Алехандро поставил перед ними тарелку с сыром, и Хавьер инстинктивно отвернулся.

— Он не любит сыр, — пояснила Мануэла, и тарелка исчезла.

— Сегодня у меня в деле всплыло твое имя, — сказал Фалькон.

— Это не к добру.

— Ты вакцинировала одну собаку. Там был счет.

— Чью собаку?

— Надеюсь, он успел тебе заплатить.

— Если бы не заплатил, ты не нашел бы подписанную квитанцию.

— Собака принадлежала Раулю Хименесу.

— А, да, очень славный овчарик. Это был его подарок детям… они переезжают в новый дом. Он собирался зайти за ним сегодня.

Фалькон молча смотрел на сестру. Мануэла опустила глаза на кружку и поставила ее. Очень редко случалось, чтобы настоящее убийство вторгалось в бытовой разговор. Обычно Фалькон, если просили, развлекал приятелей детективными историями, упирая на исключительность своего метода и на свое внимание к деталям. Он никогда не рассказывал, как это бывает на самом деле — всегда тяжело, временами очень скучно, а моментами чудовищно страшно.

— Я беспокоюсь за тебя, братишка, — сказала она.

— Мне ничто не угрожает.

— Я имею в виду… эту работу. Она на тебя плохо действует.

— В каком смысле?

— Ну, не знаю, мне кажется, что ради самосохранения ты все больше черствеешь.

— Черствею? — повторил он. — Я? Я расследую убийства. Я докапываюсь до причин, которые приводят к этим отклонениям. Почему в эпоху таких достижений разума, при таком уровне цивилизованности мы по-прежнему можем срываться и поступать не по-человечески? Я же не усыпляю домашних животных и не вырезаю целые стада крупного рогатого скота.

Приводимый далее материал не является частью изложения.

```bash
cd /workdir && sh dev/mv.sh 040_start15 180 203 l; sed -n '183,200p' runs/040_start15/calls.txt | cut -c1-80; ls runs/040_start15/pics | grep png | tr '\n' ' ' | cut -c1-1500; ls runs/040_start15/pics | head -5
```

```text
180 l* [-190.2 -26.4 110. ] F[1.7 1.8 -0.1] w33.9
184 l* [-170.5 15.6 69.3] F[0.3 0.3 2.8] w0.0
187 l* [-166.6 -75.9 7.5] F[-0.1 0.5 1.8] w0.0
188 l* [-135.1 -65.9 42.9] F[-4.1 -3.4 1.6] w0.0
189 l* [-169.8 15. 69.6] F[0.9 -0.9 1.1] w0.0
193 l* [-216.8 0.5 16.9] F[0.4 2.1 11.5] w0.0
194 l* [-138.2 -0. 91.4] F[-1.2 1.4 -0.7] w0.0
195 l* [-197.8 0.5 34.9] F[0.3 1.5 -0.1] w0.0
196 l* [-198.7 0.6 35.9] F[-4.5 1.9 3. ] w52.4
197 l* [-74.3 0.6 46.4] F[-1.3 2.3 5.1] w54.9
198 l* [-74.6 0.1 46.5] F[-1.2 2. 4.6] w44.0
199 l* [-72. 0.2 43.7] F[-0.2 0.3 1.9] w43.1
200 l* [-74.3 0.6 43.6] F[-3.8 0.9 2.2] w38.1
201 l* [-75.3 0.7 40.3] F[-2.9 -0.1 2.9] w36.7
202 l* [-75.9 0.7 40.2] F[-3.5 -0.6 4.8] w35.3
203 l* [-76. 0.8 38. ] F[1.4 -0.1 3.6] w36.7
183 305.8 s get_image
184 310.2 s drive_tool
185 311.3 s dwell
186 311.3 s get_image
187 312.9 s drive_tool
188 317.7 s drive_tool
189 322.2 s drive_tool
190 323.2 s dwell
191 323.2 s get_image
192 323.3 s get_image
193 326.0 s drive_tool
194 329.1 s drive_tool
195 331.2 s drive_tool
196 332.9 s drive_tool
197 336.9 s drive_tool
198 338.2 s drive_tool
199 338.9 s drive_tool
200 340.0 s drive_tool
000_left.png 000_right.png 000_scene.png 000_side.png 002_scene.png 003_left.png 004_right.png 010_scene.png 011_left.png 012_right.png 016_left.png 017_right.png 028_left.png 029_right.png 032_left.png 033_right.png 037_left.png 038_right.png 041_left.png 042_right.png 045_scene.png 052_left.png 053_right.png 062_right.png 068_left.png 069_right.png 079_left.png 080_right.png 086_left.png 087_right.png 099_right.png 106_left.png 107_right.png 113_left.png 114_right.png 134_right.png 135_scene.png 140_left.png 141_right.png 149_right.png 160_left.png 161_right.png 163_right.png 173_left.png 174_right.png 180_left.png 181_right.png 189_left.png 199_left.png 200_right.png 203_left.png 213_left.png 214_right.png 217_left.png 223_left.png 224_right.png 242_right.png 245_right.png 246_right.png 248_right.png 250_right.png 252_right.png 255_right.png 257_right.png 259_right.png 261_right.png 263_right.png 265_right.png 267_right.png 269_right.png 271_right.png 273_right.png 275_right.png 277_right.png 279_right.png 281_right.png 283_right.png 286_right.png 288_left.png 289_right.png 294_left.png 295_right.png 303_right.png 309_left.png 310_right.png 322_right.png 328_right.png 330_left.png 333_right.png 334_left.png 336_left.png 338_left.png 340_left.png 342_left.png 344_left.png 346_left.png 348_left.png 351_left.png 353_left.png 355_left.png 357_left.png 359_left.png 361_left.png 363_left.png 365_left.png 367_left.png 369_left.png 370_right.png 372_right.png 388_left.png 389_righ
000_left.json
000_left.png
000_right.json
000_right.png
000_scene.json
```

— Я не думала тебя обидеть.

Они так близко наклонились друг к другу, что на него пахнуло крепким запахом ментоловых сигарет, перекрывшим настоявшийся в баре запах пота и духов. С Мануэлей всегда было так. Она держалась чересчур свободно, и поэтому ее дружки, выбираемые по внешним данным и бумажнику, никогда около нее долго не задерживались. Она не умела оставаться волнующе женственной.

— Hija,[34] — вырвалось у него помимо воли, — я сегодня чертовски устал.

— Не за твою ли ежедневную усталость корила тебя Инес?

— Ты произнесла запретное слово, а не я.

Мануэла подняла глаза, улыбнулась, пожала плечами.

— Ты поинтересовался, успела ли я получить с бедняги деньги. Меня поразило твое бессердечие, вот и все. Но, возможно, это просто… флегматизм.

— Эта была дурацкая шутка, — отозвался он и тут же зачем-то соврал: — Я не знал, что собака предназначалась в подарок детям.

Алехандро втиснул между ними свой роскошный подбородок. Мануэла рассмеялась по той единственной причине, что их роман только начинался, и ей пока очень хотелось, чтобы ее приятель чувствовал себя комфортно.

Они заговорили о los toros, потому что это была единственная общая для них тема. Мануэла бурно восторгалась своим любимым тореро Хосе Томасом, который — вопреки ее вкусам — не принадлежал к числу красивейших героев арены, но вызывал ее восхищение тем, как спокойно и невозмутимо он проводил схватку. Он никогда не метался, не приплясывал, дразнил быка непременно всей мулетой, а не ее краем, так что бык всегда проносился в волоске от него, а то и сшибал его с ног. Когда же это случалось, он всякий раз поднимался и снова медленно шел в бой.